Norden declared at the time that Socorro’s was “not a fair trial,” while his partner Marjorie Stamberg, also a founding member of the IG, described it as a “travesty.” Yet they both voted for her expulsion from the SL. Even if Socorro had been mistaken about the relative fairness of the SL’s judicial processes circa 1996 and those of the bourgeois courts (which she was not) her comment would not have been cause for expulsion from a revolutionary organization.[2] Norden and Stamberg obviously did not vote to expel Socorro out of political conviction, but rather in a pathetic attempt to signal their loyalty to the Robertson regime and thereby perhaps retain their own memberships. When this politically cowardly maneuver did not work, and their own “bureaucratic purge trials” were set for a few days later, they did not bother to turn up, knowing that a guilty verdict was a foregone conclusion.[3]

Those IGers who were not around at the time may be unaware of this history.

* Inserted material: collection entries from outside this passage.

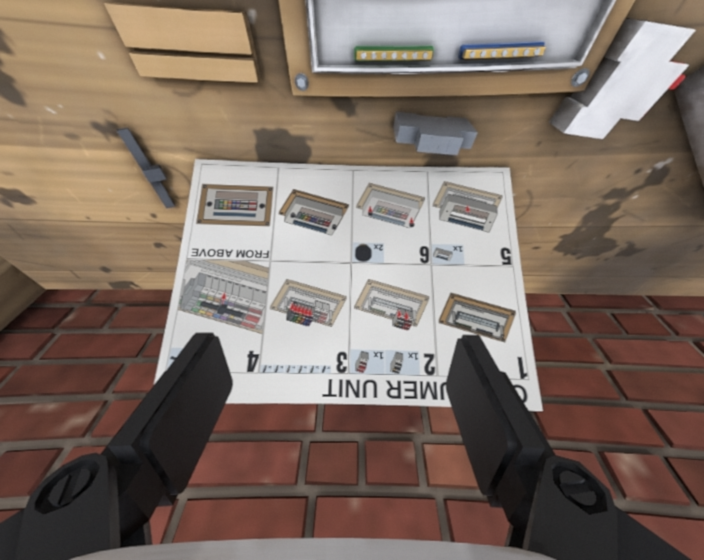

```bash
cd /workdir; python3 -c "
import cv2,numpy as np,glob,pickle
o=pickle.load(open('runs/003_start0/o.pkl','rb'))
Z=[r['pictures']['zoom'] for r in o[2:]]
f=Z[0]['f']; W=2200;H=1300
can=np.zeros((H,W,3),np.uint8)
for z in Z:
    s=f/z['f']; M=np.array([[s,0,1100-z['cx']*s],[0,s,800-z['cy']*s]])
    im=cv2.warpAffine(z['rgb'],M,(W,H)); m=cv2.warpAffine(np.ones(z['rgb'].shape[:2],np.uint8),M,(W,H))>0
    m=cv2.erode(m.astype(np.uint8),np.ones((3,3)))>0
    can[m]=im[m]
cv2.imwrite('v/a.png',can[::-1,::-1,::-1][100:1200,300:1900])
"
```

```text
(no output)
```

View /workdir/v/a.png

Over the years the IG has exhibited an aversion to undertaking any serious accounting of the course of the SL’s degeneration, presumably because their leaders are not particularly proud of the roles they played. In our 1996 letter we observed:

“Norden and Stamberg made a mistake to vote for Socorro’s expulsion. She was guilty of nothing more than telling the truth…. we suggest that a good place for the IG to begin its reassessment of the iSt/ICL is by coming out and forthrightly repudiating the expulsion.”

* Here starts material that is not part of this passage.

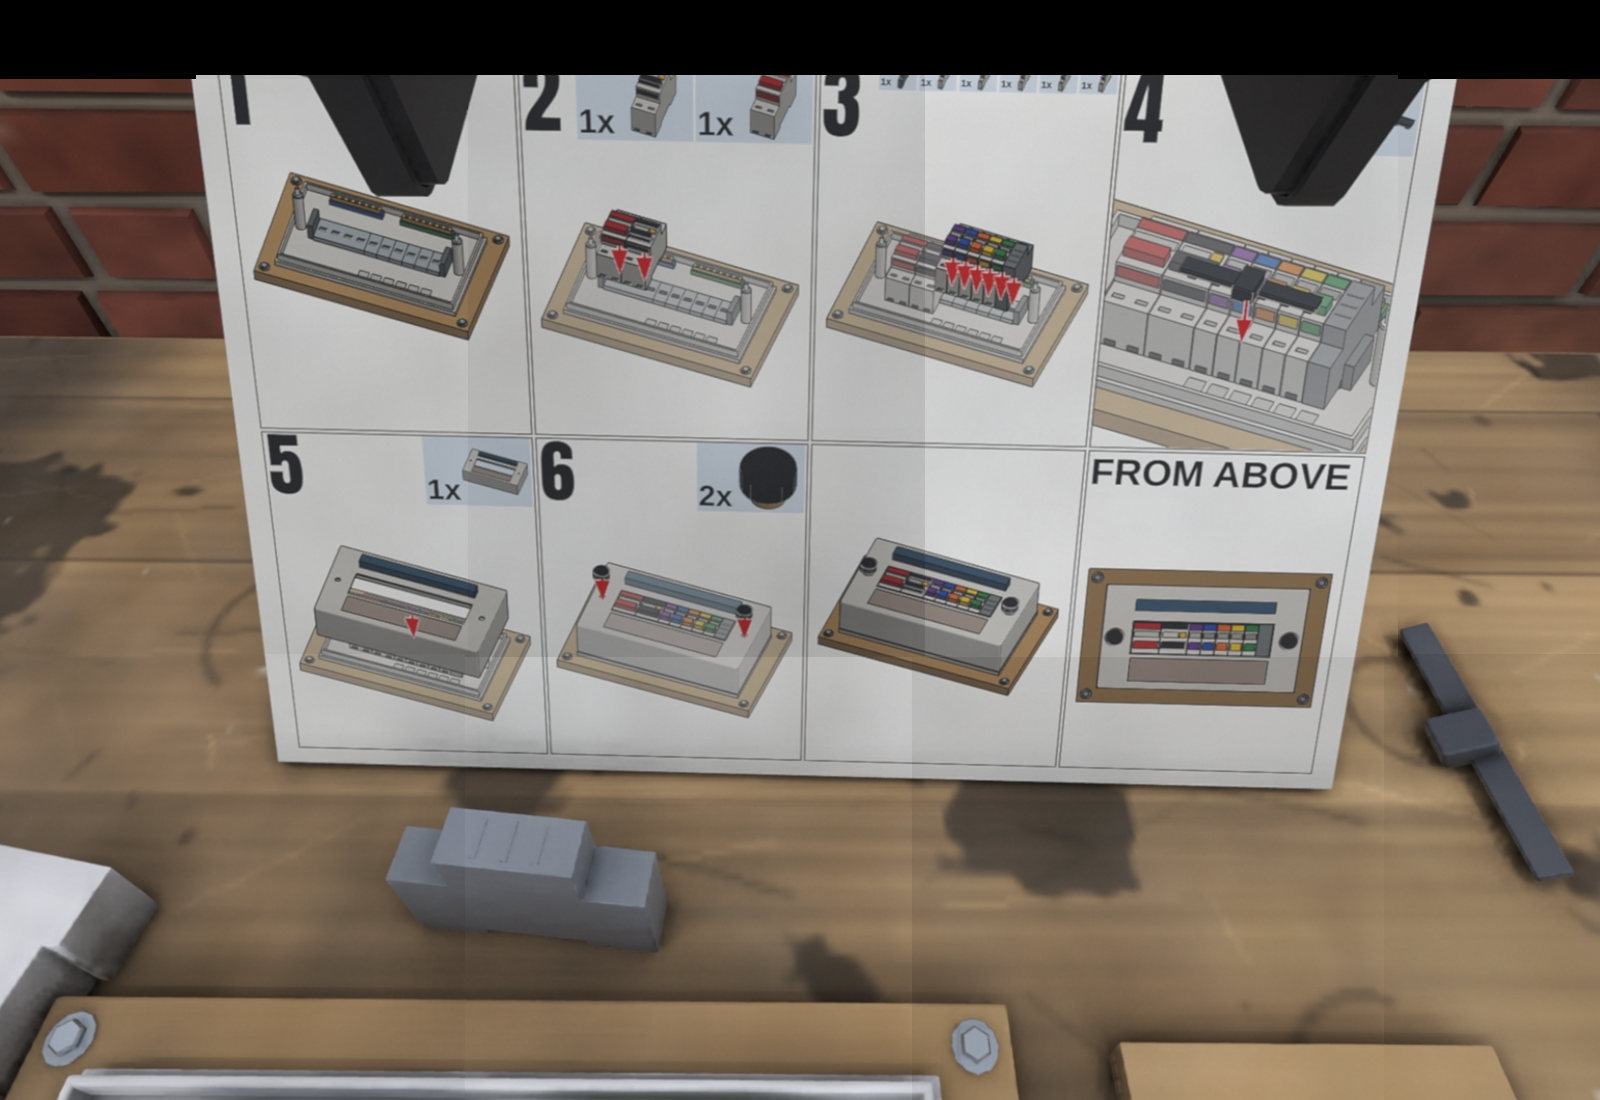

We hope that the IG leadership can somehow find the political courage to admit that Socorro was indeed telling the truth and that Norden and Stamberg were wrong to vote for her expulsion. Alternatively, they could try to explain why they think it was correct to do so. Either way, addressing this issue could open the door to a serious, materialist investigation of the process through which the revolutionary Spartacist League of the 1970s devolved into the nasty, introverted caricature of a Trotskyist organization it had become by the 1990s. We consider such a discussion to be long overdue.


  • As we wrote in 1998:

    “Norden, in his capacity as editor of Workers Vanguard, played an active part in concocting slanders against us. Yet—how much out of a conscious desire to save face, how much out of genuine self-delusion, we cannot know—the IG cadres have stubbornly resisted any re-evaluation or criticism of their own political past.”

    An example of this was an article in the 25 April 1986 issue of WV which claimed that BT supporter Howard Keylor advocated “union narcs” for the International Longshore and Warehouse Union. Bryan Palmer, the eminent Marxist historian who chaired the SL-IG debate, wrote to complain that WV had misrepresented the facts, “lifted quotations out of context and ignored the actual content of [Keylor’s] newsletter.” WV printed a truncated version of Palmer’s letter with two key passages deleted.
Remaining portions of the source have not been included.